Pero fueron también 25 años de resistencias, de luchas, a veces dispersas y aisladas, muchas veces conjuntas y masivas. La primera oleada de resistencia al neoliberalismo  se aglutinó alrededor del Frente Unitario de los Trabajadores, apenas Hurtado lanzó los primeros paquetazos; la lucha atravesó el febrescorderato y su reino del miedo y se mantuvo hasta inicios del gobierno de Rodrigo Borja. En seguida, la movilización fue asumida por los trabajadores públicos, especialmente los energéticos, los maestros y los de la salud. Estas dos primeras oleadas volvieron más lenta y modesta la implementación del programa neoliberal, en comparación con lo que ocurrió en el resto de América Latina.

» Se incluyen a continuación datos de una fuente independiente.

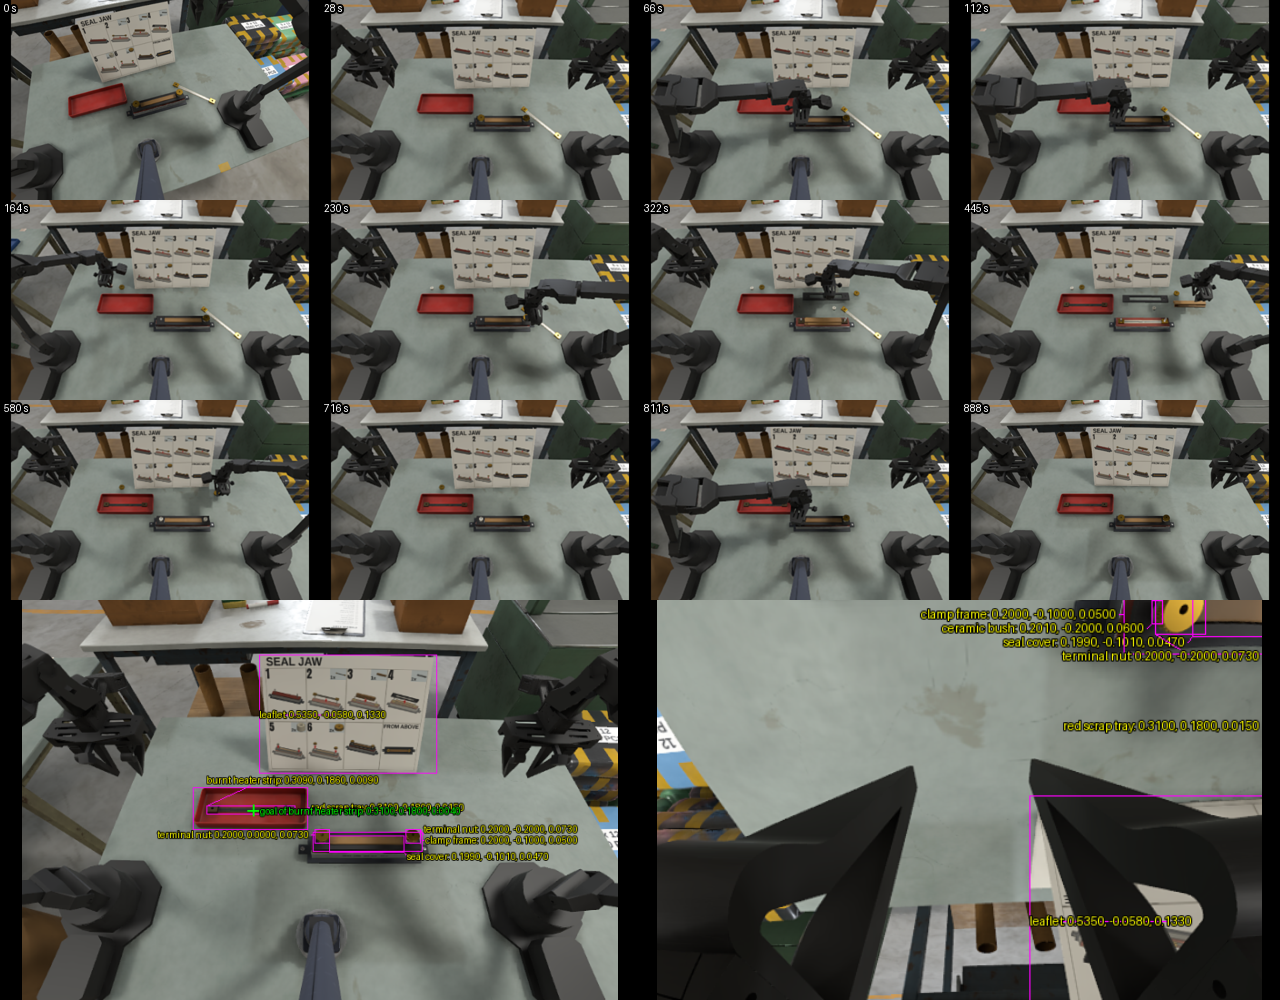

A esta segunda oleada le sucedió la movilización indígena, que a partir de 1993-94 se convirtió en el nuevo eje de las luchas populares. Por último entraron en acción sectores cuya presencia había sido leve o inexistente hasta entonces: los taxistas y las clases medias urbanas. Los escarceos de la firma del Tratado del Libre Comercio (TLC) con Estados Unidos sirvieron para mostrar que incluso en la propia burguesía existían disensos.

De este modo, los últimos 10 años del ciclo neoliberal estuvieron marcados por una profunda crisis política: a partir de 1996, ninguno de los presidentes elegidos logró terminar su mandato, los partidos políticos perdieron credibilidad y legitimidad, y lo mismo ocurrió con las instituciones estatales: el gobierno, el parlamento, el sistema judicial, la Policía, las Fuerzas Armadas; incluso la Iglesia y la prensa se encontraban en los puntos más bajos de aceptación. En fin, crisis de hegemonía, crisis de la democracia liberal.

El descalabro neoliberal, sin embargo, se combinó con un cierto agotamiento de las luchas sociales y, sobre todo, de su capacidad de confluencia. La “rebelión de los forajidos” fue el último acto de esos 25 años de lucha, pero fue también la ruptura del bloque popular. Se produjo un vacío político, y ese vacío fue llenado por el correísmo.

La nueva hora populista

El correísmo se presenta como el árbitro vindicador de todos los conflictos, se sitúa por sobre ellos y de ellos adquiere su fuerza. No representa, en principio, a ninguna de las facciones de las clases dominantes, negocia con ellas, presiona y concede; y justo por eso puede representar sus intereses estratégicos: oferta de condiciones generales de la producción (carreteras, puertos, aeropuertos, energía), dinero barato, expansión de las relaciones mercantiles, inserción en la globalización en condiciones de disputa entre los centros, paz social, sometimiento del trabajo, normalización de la competencia capitalista, igualación de las condiciones de explotación. Pero, a cambio, le exigió compartir el excedente: cierta regularización en el pago de los impuestos, los pagos silenciosos de la corrupción y aquiescencia –así sea a regañadientes–de su dominio. Para poder negociar con ventaja, se hizo de dos herramientas: el fortalecimiento del Estado –incluida la concentración del poder en el Ejecutivo y en la persona del presidente– y el control político de las masas subalternas.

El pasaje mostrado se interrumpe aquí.